We have studied a range of properties of excitons (bound electron-hole pairs) in 2D semiconductors; mainly monolayer and bilayer transition metal dichalcogenides (TMDs). In particular, we have performed the first predictions of interlayer trions in 2D heterobilayers. These theoretical predictions were subsequently observed experimentally and good agreement was found with our calculated binding energies. We have calculated the full q-dispersion of the lowest lying excitons in monolayer and homobilayer TMDs and also the properties of the dark excitons in these materials. We introduced and studied the important concept of mixed interlayer excitons in bilayer TMDs. These excitons have a mixed intralayer and interlayer character. In a subsequent collaboration with Prof. Saverio Russo at Exeter University we demonstrated electrical tuning of mixed interlayer excitons in bilayer MoS2. This work was published in Nature Nanotechnology.

A large number of 2D point defects for quantum technology applications (single-photon light sources and qbits) been explored. In particular, the photo-physics of native and carbon-containing defects in hexagonal boron-nitride (hBN) has been studied in detail in collaboration with experimental groups at the Technical University of Denmark. The results of these studies have been published in Nanoscale and 2D Materials. Using high-throughput computations we have systematically calculated the properties of around 1800 native point defects in 80 different 2D materials. The results have been compiled and curated and made available to the scientific community via the QPOD database, which is freely available online. A paper on QPOD was published in npj Computational Materials. Like the BiDB bilayer database, the QPOD database is integrated with the C2DB.

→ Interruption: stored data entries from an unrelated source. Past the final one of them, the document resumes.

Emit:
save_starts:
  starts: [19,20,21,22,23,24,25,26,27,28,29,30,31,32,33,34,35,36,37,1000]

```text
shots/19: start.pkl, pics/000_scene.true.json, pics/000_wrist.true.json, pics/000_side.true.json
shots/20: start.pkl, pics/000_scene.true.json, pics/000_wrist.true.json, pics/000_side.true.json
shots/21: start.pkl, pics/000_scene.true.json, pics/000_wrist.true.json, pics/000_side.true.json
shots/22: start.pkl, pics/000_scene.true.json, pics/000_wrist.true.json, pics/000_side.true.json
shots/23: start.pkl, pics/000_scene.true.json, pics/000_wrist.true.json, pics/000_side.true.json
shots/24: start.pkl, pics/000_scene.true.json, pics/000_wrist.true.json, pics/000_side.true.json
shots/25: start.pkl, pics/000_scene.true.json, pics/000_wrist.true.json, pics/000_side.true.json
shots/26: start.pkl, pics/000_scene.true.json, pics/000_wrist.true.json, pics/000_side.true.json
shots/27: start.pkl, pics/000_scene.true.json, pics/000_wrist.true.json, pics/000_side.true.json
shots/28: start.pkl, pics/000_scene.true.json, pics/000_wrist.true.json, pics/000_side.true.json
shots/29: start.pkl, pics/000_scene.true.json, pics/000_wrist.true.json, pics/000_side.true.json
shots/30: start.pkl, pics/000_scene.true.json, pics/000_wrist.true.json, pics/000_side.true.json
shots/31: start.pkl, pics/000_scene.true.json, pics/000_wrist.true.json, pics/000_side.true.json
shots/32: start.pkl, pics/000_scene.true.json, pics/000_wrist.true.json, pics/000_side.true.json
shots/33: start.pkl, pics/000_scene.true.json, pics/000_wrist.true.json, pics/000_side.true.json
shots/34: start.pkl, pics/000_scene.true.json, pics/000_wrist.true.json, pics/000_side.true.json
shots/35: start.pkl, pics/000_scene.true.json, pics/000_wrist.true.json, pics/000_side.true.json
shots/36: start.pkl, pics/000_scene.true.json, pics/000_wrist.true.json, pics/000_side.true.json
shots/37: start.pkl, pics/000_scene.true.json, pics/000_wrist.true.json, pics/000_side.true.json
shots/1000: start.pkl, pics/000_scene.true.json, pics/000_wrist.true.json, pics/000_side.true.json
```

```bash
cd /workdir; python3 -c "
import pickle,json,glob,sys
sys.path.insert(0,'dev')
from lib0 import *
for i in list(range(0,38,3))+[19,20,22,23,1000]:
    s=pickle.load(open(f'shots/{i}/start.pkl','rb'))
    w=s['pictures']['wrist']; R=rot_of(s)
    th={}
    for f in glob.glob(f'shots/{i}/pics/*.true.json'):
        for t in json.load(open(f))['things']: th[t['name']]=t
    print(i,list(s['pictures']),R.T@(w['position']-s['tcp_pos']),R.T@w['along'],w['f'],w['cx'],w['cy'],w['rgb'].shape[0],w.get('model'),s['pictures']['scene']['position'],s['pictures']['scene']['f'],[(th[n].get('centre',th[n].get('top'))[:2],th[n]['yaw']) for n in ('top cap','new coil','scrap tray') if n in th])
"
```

To discover point defects with a triplet ground state and narrow emission lineshapes, we conducted a high-throughput computational screening of 5000 point defects in ten 2D host materials. The defects comprised both native and extrinsic single and double defects. We were able to identify a short list of 20 point defects with very promising properties making them interesting candidates for quantum applications. The results were published in ACS Nano and will be made available via QPOD.

The C2DB computational database launched by LIMA in 2018 is by far the largest and most comprehensive of its kind (in terms of calculated and stored properties) and represents a significant step beyond the state of the art. The same holds for the BiDB and QPOD databases. Together the three databases (C2DB, BiDB, and QPOD) form a unique digital platform that will continue to support and accelerate 2D materials science in the future. These databases and results produced on the basis of them has been published in numerous papers. The work on intersubband transitions in ultrathin van der Waals materials (Nature Nanotechnology 2018) represents a completely new concept with an interesting potential for optical devices in the mid-infrared frequency regime. Similarly, the mixed interlayer excitons in bilayer 2D materials that were first introduced by us (Nano Letters from 2018) and subsequently demonstrated experimentally (Nature Nanotechnology 2021), represents an important breakthrough enabling electrically tunable light manipulation in 2D materials. Similarly, the work on self-intercalated 2D materials (Nature 2020) introduced a new class of crystalline 2D materials whose properties can be tuned by varying the concentration of intercalated atoms.